А зачем тогда чертов катетер? Кто знает. Я, разумеется, нет. Список заболеваний Миммо Репетто занимает не меньше трех страниц тетрадки в полоску. Даже лечащий врач не все помнит. Каждый новый день, прожитый Миммо, – случайность, которой поражаются все причастные к сфере здравоохранения.
Ясно, что после энергичного стука по клавишам любой маэстро преклонного возраста хочет пописать. Миммо не встает с инвалидной коляски, поэтому я протягиваю ему судно. Он подсовывает его под себя и под громкий шум льющейся на металл жидкости невозмутимо объявляет:
– Тони, у тебя все плохо.
Миммо Репетто не только играет как бог, он читает мысли, роящиеся в моей глупой, прозрачной голове.
– Да нет, – вру я, – наоборот, я скоро уезжаю в интересное, долгое турне.

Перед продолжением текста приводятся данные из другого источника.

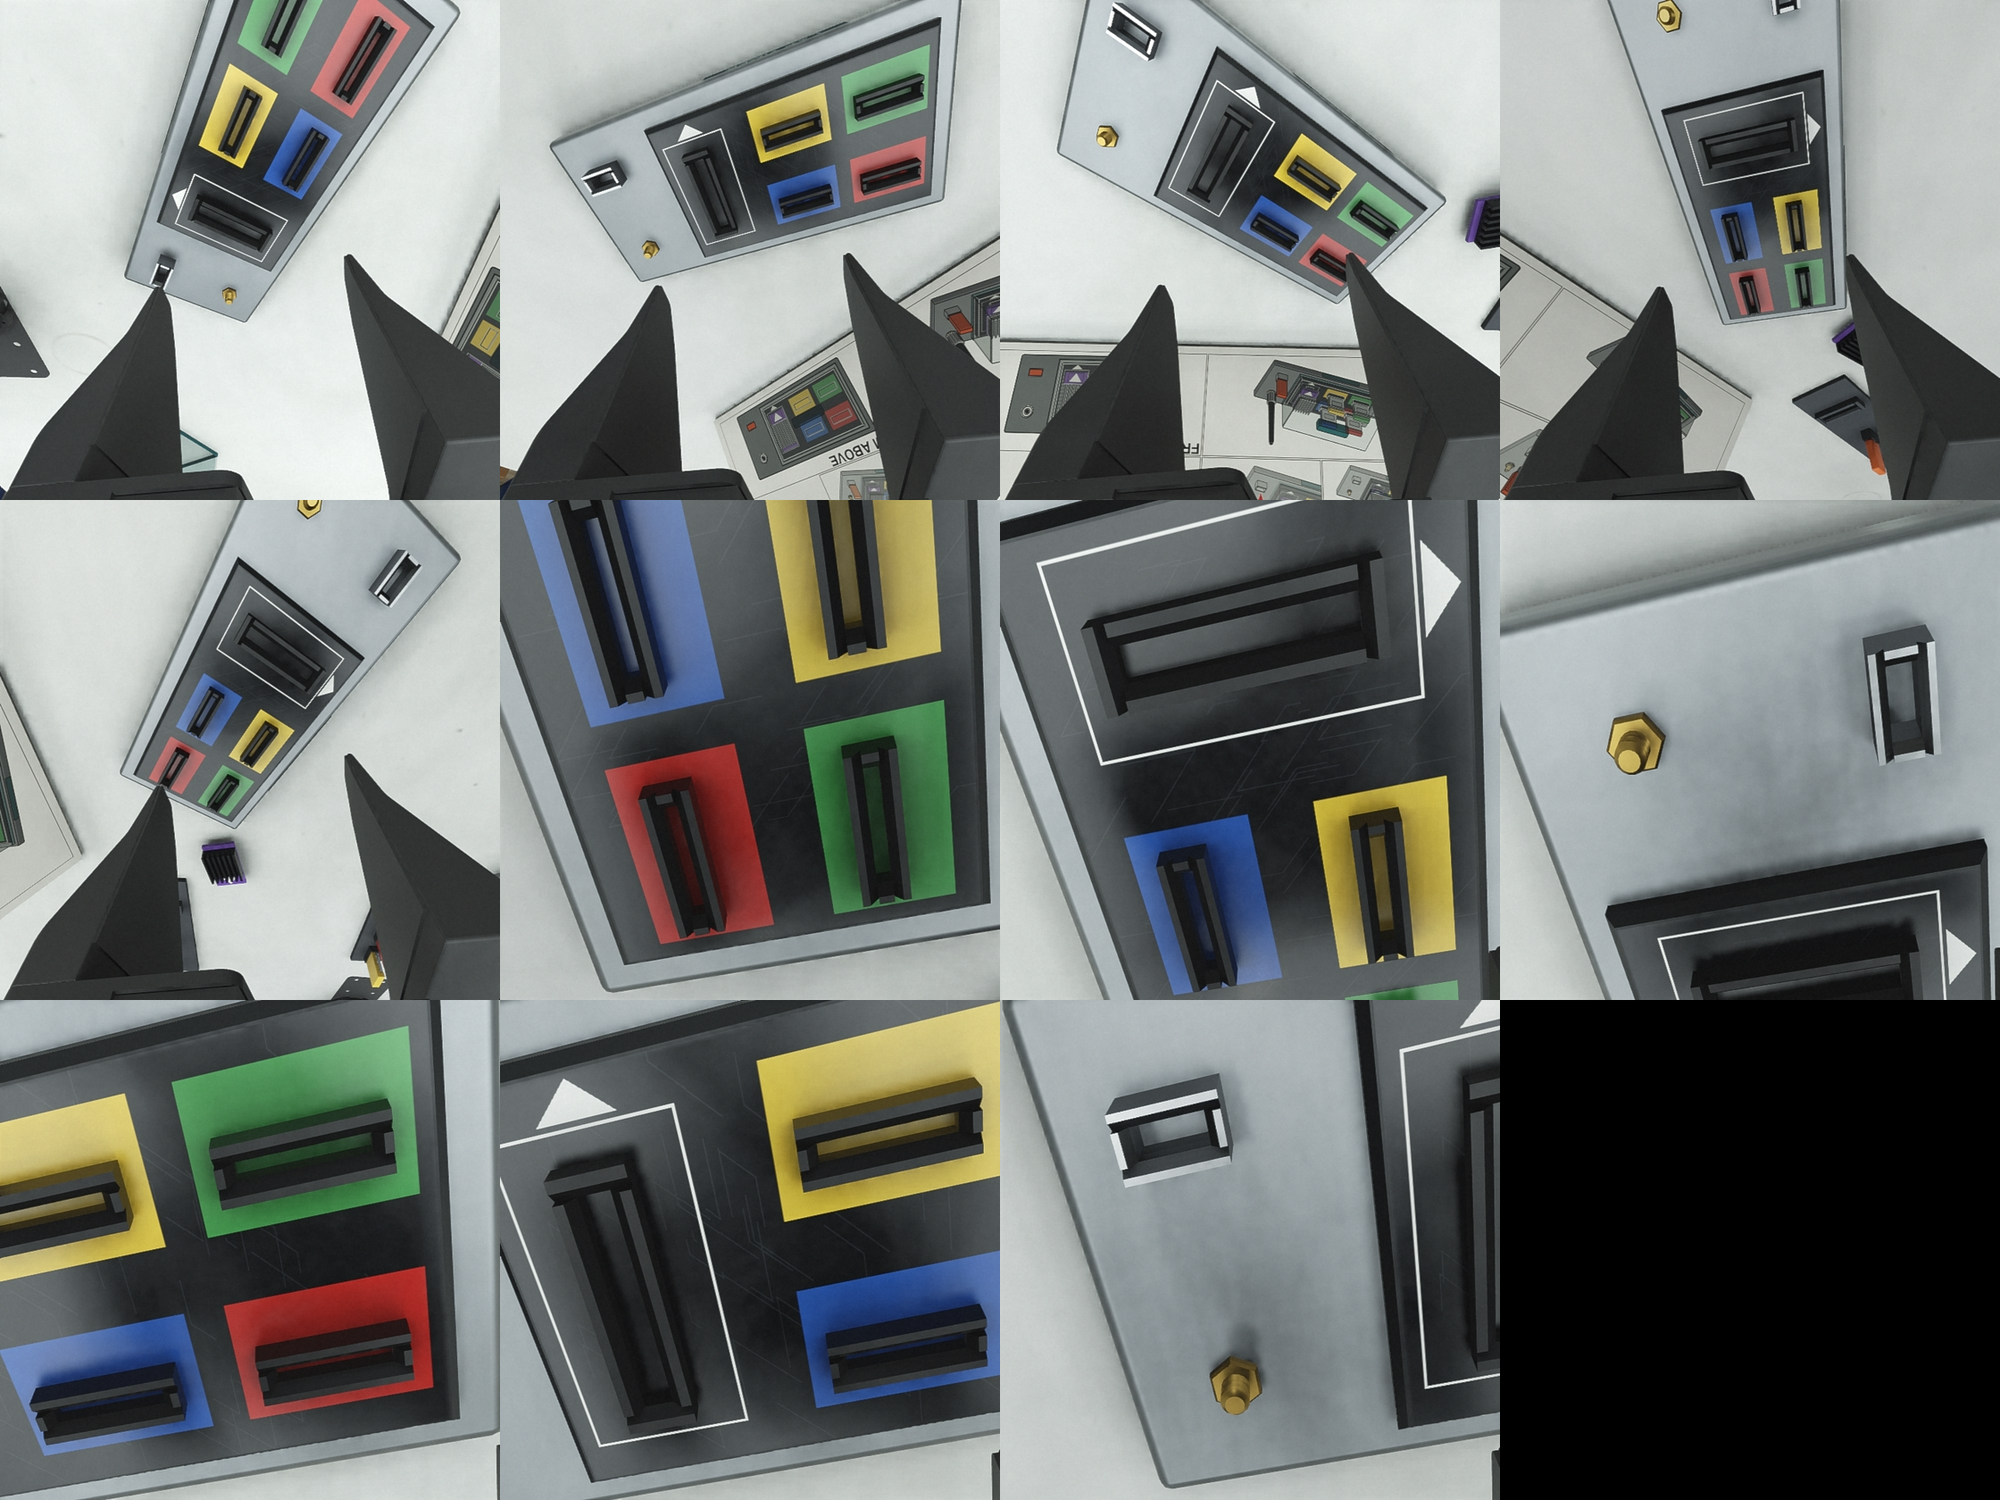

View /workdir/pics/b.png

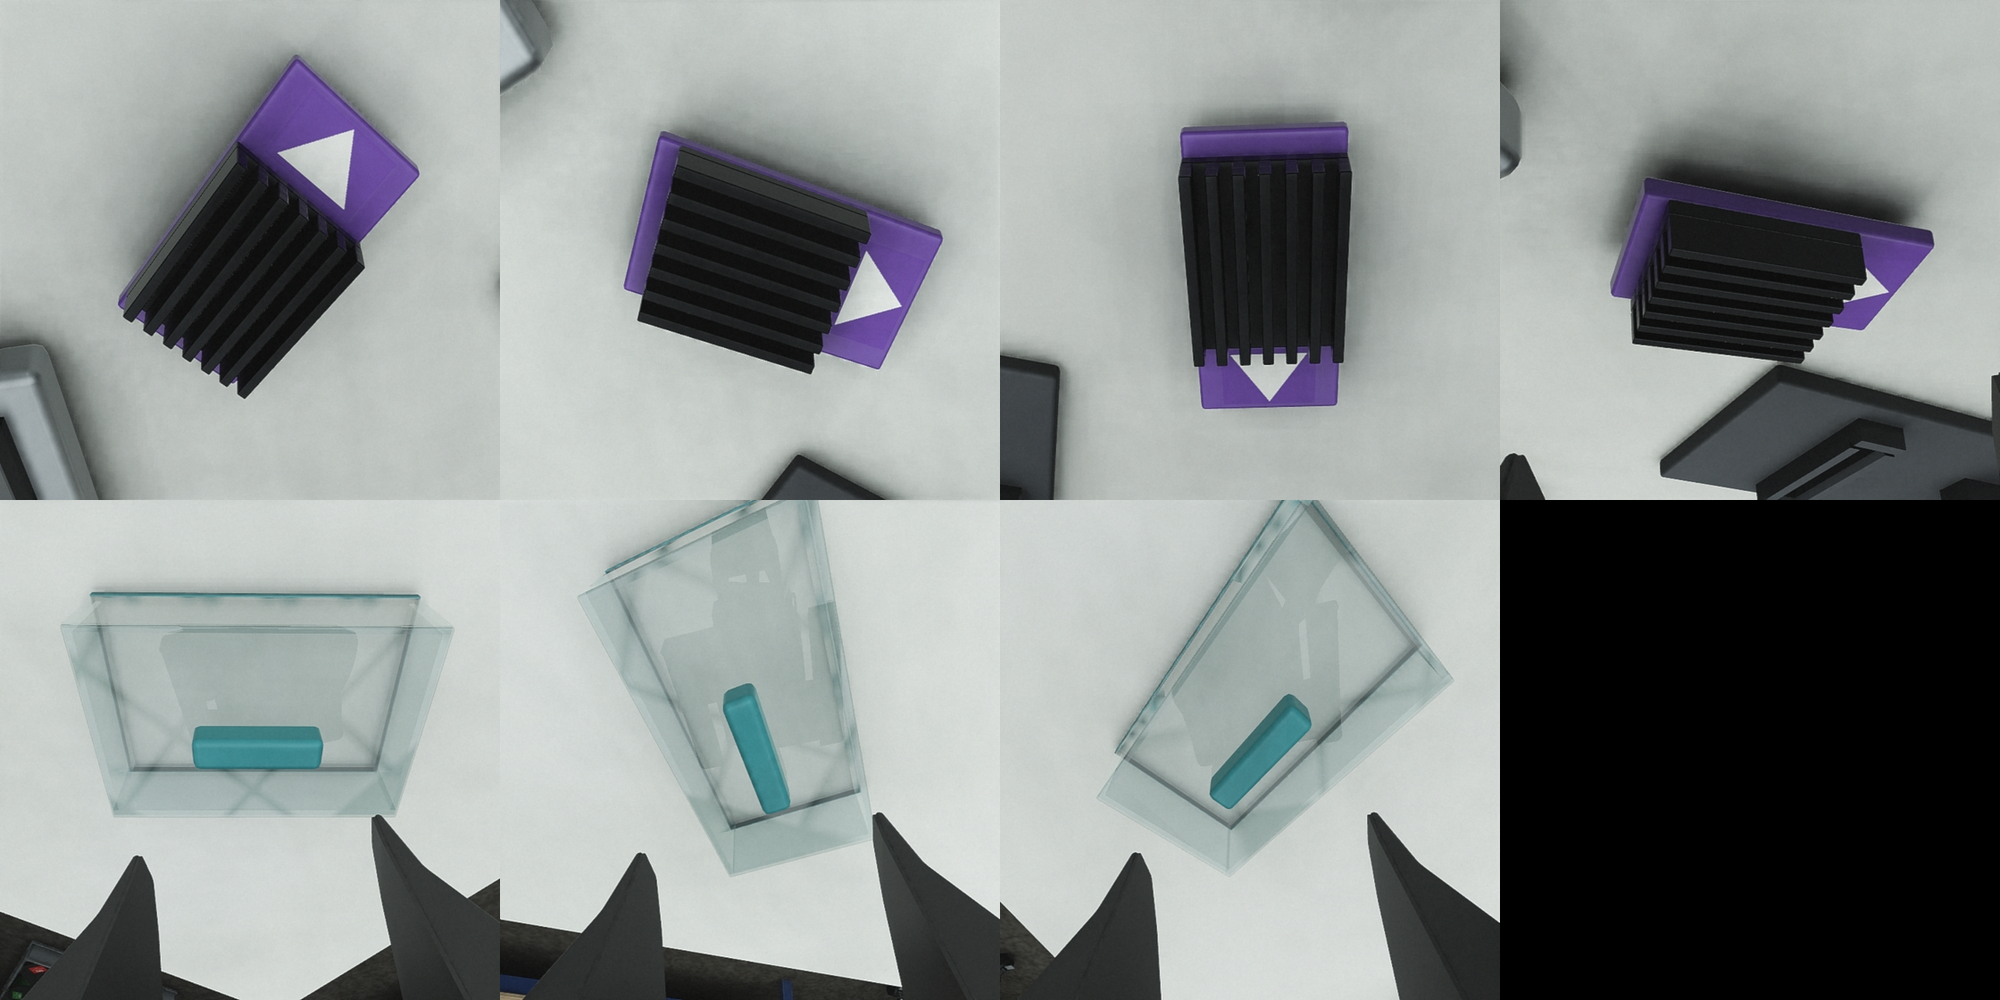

Миммо мне ни секунды не верит, он только пристально глядит на меня, а потом повторяет с еще большей уверенностью:
– У тебя все плохо, Тони. – И протягивает вонючее судно, а я не знаю, куда его пристроить, поэтому водружаю на столик между диванами, кое-как подвинув целую гору серебряных безделушек.
Не стоило этого делать, Миммо ругается, как злой пес:
– Ты что творишь, зачем ты поставил его на столик? Можешь сходить и вылить в туалет?
Как же я не догадался… Бросаюсь в ванную. То есть не бросаюсь: если не хочешь разлить мочу, двигайся осторожно. И вообще, вдруг я накапаю на новые мокасины? Поэтому я медленно и чрезвычайно осторожно шагаю по длинному коридору – все равно что пешком прохожу туннель под Монбланом.
Проявив талант циркового эквилибриста, возвращаюсь в гостиную. Теперь и я взмок. Миммо сидит ко мне спиной, утонув в инвалидном кресле, и смотрит в окно. Напротив возвышается уродливое здание.
«Город – это стоящие один за другим уродливые дома, разве нет?» – думаю я.
– Иди-ка сюда, взгляни! – зовет он.
Я подхожу к Миммо сзади, кивком он указывает на окно напротив – единственное окно в этом уродливом доме, где горит свет. Мужчина и женщина лет тридцати танцуют вальс. Я не верю своим глазам. Эти безумцы полседьмого утра весело, с чувством отплясывают вальс. На нем пижама, на ней – ночная рубашка, они ненадолго вспомнили о прекрасном, чтобы как-то сгладить серые, далекие от прекрасного дни.
Они не смеются, а, наоборот, серьезны, как филины.
Наверное, когда доиграет пластинка, он пойдет бриться, она в душ, а потом начнется обычный день, похожий на все остальные, – они отправятся на работу. У меня нет слов, чтоб описать то, что я вижу в окне напротив. Эти двое излучают счастье, даю на отсечение любую часть тела.
– Они это проделывают каждое утро, а я каждое утро на них смотрю. И всякий раз, когда я на них смотрю, я говорю себе, что пора заканчивать с этой мерзкой жизнью, – говорит мне Миммо Репетто так, что у меня перехватывает дыхание.